Júlia Pero. Interview with the author of Smell of an Ant

Júlia Peró gives us this interview

Photography: courtesy of the author

Júlia Pero She was born in Barcelona and is a multidisciplinary writer and artist. She had already published poetry, but Ant smell It is his first novel, which is getting a great echo among critics and readers for approaching a topic that is rarely discussed and that breaks the taboos about old age, loneliness and desire.

In this interview He tells us about her and many other topics. I am very grateful for her time and kindness dedicated to assisting me.

Júlia Pero

He has participated in different poetry anthologies and began publishing a first collection of poems titled Anatomy of a bathtub (Planeta, 2020) and the book of conversations This message was deleted (Planeta, 2021), which adapts its digital project @este.mensaje.fue.eliminado to physical format. Run the book club crisp books and currently works at his second collection of poems, in a collection of conceptual art and in a new novel.

Júlia Peró — Interview

  • CURRENT LITERATURE: Your last published novel is titled Ant smell. What do you tell us in it and why will it be interesting? 

JÚLIA PERÓ: In Ant smell I explore my fear of getting old through the story of Olvido, an old woman who spends her last days of life alone and locked up at home while she remembers her childhood or her most recent past, when a girl came to take care of her apartment and her. 

It is a violent and tender story At the same time, it aims to lead the reader to feel very contrasting emotions and explore her own fear of old age.

  • AL: Can you remember any of your first readings? And the first thing you wrote?

JP: I'm not very sure what the first thing I read was, but I do know that reading was not interesting to me until I was a teenager. Maybe, due to lack of references, my first readings had an aftertaste of Paulo Coelho o THE JAMES (author of the famous saga Fifty Shades of Grey), authors who Now I wouldn't recommend anyone who wanted to get started in literature.

The first thing I wrote, on the contrary, I do remember clearly and vividly: I developed a great love for counting. fantastic stories about mermaids or ogres that then dissipated to make way for my first real debut: Fliss's somni. A novel written in Catalan, Infant and full of spelling mistakes, about a girl who narrated an entire day in her life and who discovered, when she woke up again, that it had all been a dream. Writing that little book, perhaps, was the push I needed to write everything that came after. It's funny because I started writing before reading.

Writers and customs

  • AL: A leading author? You can choose more than one and from all periods. 

JP: Irene Solá, Alessandro Baricco, Sarah Table, Delphine de Vigan, Alejandro Zambra, Ottessa Moshfegh or annie ernaux, For example.

  • AL: What character would you have liked to meet and create? 

JP: Amélie Nothomb, the writer, it has always seemed to me that in his books – both autobiographical and fiction – he has created a very interesting character from his personality.

  • AL: Any special habits or habits when it comes to writing or reading? 

JP: I like it. write silently –or with some sound of nature that does not incorporate human speech–, alone and locked in a room. If it is for the morning, better, because I feel like I have more energy to face the words.

Reading costs me less, so I don't mind doing it surrounded by people, with music in the background or at any time of the day.

Both actions, yes, are accompanied by a cup of black tea with oat milk.

  • AL: And your preferred place and time to do it? 

JP: I write, as I have mentioned, locked in a room – it is usually in my little studio– and in the mornings, if time allows.

But I prefer read in cafes and in the afternoon.

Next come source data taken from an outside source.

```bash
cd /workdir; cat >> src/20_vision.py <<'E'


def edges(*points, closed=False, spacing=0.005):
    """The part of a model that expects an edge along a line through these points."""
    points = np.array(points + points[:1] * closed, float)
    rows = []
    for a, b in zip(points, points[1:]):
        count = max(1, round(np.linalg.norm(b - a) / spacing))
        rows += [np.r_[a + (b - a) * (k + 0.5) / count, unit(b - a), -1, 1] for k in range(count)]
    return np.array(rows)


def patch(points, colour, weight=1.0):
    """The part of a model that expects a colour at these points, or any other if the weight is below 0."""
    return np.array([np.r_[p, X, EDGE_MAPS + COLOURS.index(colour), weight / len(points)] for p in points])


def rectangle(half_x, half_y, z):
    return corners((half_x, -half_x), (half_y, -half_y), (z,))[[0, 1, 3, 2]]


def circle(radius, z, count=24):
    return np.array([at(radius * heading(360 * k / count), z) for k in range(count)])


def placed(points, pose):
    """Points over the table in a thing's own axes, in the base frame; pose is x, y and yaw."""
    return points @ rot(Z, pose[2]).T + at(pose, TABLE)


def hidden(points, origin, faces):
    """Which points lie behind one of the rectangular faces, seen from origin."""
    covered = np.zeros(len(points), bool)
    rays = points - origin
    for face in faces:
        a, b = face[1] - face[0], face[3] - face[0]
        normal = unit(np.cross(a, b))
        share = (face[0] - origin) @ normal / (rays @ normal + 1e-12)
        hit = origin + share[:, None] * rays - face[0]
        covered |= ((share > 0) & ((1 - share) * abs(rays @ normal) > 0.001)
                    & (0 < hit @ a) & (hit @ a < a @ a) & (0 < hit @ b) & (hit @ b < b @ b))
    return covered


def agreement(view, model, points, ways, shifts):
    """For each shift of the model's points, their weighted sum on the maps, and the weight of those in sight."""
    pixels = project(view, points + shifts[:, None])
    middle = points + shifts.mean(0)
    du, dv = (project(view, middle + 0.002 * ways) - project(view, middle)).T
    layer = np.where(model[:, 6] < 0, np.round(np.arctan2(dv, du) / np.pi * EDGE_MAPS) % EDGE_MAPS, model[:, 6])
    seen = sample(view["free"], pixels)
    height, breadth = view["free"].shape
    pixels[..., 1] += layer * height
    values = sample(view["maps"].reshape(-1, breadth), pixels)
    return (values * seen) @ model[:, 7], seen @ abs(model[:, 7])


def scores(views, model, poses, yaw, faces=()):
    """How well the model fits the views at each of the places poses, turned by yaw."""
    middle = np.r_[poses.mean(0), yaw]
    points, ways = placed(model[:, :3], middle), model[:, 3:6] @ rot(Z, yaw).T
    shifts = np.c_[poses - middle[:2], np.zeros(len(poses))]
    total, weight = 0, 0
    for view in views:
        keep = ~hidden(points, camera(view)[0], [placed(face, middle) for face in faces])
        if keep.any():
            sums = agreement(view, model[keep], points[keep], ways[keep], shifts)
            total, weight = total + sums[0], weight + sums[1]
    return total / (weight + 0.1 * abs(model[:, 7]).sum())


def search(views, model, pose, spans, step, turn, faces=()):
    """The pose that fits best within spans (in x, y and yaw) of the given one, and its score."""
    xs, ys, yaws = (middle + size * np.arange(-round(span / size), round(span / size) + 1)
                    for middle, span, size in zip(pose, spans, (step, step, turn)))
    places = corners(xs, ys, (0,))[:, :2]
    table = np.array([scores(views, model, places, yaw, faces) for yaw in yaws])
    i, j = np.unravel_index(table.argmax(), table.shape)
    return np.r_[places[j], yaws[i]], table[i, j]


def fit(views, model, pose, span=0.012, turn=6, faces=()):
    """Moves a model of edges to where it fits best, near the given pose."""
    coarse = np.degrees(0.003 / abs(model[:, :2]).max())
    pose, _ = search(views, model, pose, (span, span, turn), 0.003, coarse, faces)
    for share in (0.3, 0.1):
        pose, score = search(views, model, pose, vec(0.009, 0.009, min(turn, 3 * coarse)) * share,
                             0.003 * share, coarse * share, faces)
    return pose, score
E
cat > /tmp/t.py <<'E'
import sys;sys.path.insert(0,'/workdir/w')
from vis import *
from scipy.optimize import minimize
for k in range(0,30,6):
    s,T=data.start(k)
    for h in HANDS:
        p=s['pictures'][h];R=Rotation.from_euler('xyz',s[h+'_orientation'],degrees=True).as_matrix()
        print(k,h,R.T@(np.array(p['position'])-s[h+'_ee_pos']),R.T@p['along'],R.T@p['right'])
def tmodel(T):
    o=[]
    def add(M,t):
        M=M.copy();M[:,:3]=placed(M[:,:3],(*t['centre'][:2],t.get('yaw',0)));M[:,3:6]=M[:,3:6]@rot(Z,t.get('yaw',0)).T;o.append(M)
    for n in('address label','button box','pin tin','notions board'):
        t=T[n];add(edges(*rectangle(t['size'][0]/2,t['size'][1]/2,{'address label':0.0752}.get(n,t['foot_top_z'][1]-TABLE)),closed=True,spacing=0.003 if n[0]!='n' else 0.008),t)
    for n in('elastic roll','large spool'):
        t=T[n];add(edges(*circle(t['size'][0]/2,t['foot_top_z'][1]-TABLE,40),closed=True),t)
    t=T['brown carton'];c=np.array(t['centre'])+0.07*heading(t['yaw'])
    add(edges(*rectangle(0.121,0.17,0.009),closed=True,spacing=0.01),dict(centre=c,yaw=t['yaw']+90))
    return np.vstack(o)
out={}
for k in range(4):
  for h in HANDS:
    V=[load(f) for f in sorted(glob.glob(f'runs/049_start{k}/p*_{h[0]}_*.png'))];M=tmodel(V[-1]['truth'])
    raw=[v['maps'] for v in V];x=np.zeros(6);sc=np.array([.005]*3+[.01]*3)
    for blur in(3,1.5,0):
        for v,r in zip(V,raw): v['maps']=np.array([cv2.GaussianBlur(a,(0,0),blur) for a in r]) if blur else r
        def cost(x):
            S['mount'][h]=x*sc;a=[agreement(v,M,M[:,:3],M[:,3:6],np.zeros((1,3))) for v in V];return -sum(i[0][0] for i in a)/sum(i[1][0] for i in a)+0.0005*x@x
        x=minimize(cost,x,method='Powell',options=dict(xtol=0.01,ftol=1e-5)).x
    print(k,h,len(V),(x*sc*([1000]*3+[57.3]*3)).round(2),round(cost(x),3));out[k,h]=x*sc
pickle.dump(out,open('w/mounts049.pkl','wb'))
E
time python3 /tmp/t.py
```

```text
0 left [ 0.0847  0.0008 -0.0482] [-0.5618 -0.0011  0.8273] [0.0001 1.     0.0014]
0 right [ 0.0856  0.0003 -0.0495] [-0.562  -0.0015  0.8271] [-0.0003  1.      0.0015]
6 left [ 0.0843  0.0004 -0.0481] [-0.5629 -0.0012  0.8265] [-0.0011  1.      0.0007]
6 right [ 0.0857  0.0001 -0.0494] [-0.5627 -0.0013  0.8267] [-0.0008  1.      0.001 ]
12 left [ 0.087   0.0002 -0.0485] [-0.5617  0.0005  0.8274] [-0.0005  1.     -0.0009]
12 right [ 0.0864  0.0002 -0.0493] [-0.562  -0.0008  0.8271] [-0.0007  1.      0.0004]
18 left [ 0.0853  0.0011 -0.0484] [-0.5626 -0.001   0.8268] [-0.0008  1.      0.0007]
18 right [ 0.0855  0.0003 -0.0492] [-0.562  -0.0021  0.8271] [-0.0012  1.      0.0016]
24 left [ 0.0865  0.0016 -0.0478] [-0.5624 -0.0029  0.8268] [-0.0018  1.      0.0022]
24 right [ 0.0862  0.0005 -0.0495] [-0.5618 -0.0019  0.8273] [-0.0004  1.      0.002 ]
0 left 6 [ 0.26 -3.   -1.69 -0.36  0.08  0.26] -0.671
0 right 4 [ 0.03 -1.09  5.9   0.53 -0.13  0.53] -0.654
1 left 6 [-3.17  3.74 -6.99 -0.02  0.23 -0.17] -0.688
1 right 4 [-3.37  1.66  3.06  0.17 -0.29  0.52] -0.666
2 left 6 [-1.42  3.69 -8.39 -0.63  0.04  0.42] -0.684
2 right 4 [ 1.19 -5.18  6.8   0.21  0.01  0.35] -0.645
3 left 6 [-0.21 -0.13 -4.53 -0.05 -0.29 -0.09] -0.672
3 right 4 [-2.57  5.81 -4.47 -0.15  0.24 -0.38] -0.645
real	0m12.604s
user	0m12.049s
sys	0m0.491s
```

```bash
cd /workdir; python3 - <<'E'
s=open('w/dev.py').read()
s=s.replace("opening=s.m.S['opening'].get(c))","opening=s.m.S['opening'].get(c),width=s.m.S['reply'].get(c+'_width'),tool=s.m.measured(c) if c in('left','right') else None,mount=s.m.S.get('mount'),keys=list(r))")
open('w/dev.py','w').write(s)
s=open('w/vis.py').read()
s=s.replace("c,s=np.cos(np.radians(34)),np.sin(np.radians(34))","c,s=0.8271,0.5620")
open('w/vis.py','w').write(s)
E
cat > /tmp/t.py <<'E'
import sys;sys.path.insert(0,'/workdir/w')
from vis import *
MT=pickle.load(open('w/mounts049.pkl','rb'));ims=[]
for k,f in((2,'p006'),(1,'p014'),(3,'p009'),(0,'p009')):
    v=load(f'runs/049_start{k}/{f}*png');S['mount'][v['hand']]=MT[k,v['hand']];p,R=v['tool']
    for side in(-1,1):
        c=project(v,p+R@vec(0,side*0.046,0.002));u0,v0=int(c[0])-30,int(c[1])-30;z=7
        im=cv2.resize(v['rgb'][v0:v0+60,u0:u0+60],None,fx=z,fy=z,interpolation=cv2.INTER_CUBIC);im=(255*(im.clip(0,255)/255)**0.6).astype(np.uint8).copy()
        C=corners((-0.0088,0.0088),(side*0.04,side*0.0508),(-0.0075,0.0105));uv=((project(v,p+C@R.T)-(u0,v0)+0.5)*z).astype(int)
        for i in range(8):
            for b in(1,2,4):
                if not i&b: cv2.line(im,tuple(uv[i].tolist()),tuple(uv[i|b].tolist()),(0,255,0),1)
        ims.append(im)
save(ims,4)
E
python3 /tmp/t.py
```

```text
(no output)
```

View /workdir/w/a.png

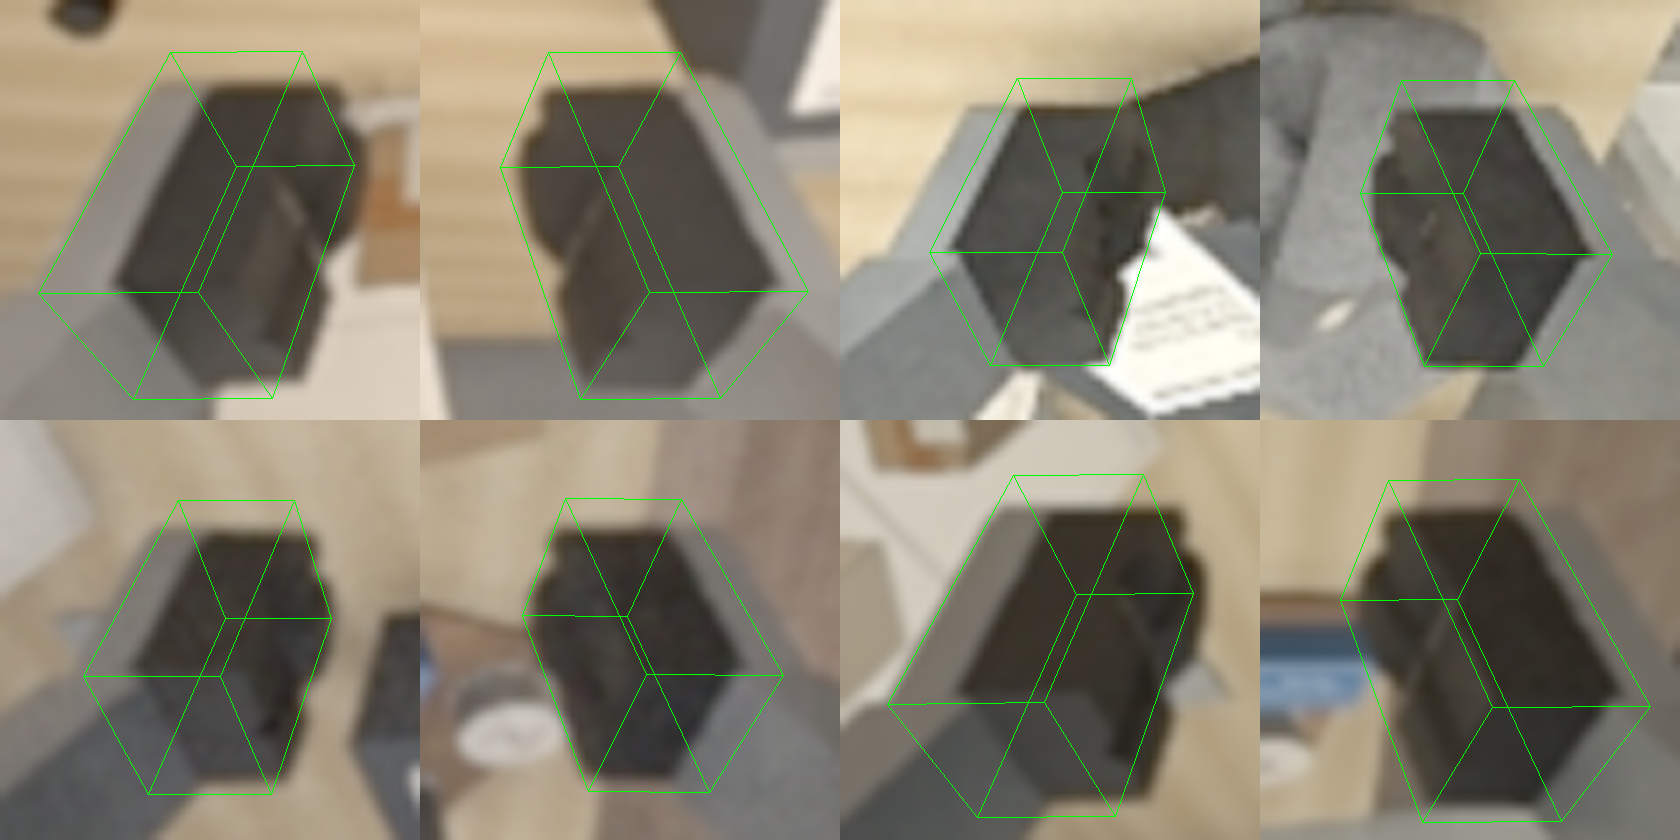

Feeling accompanied, if possible, by other people who are also reading.

  • AL: What other genres do you like? 

JP: I feel attracted to independent style literature. And the more original or rare, the better. I also like all that dark writing, where a female character is not as socially she should be.

Current outlook

  • AL: What are you reading now? And writing?

JP: I'm reading Dad loves us, by Leticia G. Domínguez, and about to begin Paradais, by Fernanda Melchor. 

As for writing, I'm working on a commissioned story, also in me second collection of poems and already writing down the first ideas of what will be my second novel.

  • AL: How do you think the publishing scene is?

JP: Hard to get into and, then, to live off of it. Driven by redundant ideas and economic interests. But I remain hopeful. 

  • AL: How are you handling the current moment we live in? 

JP: a bit the same than with the publishing scene.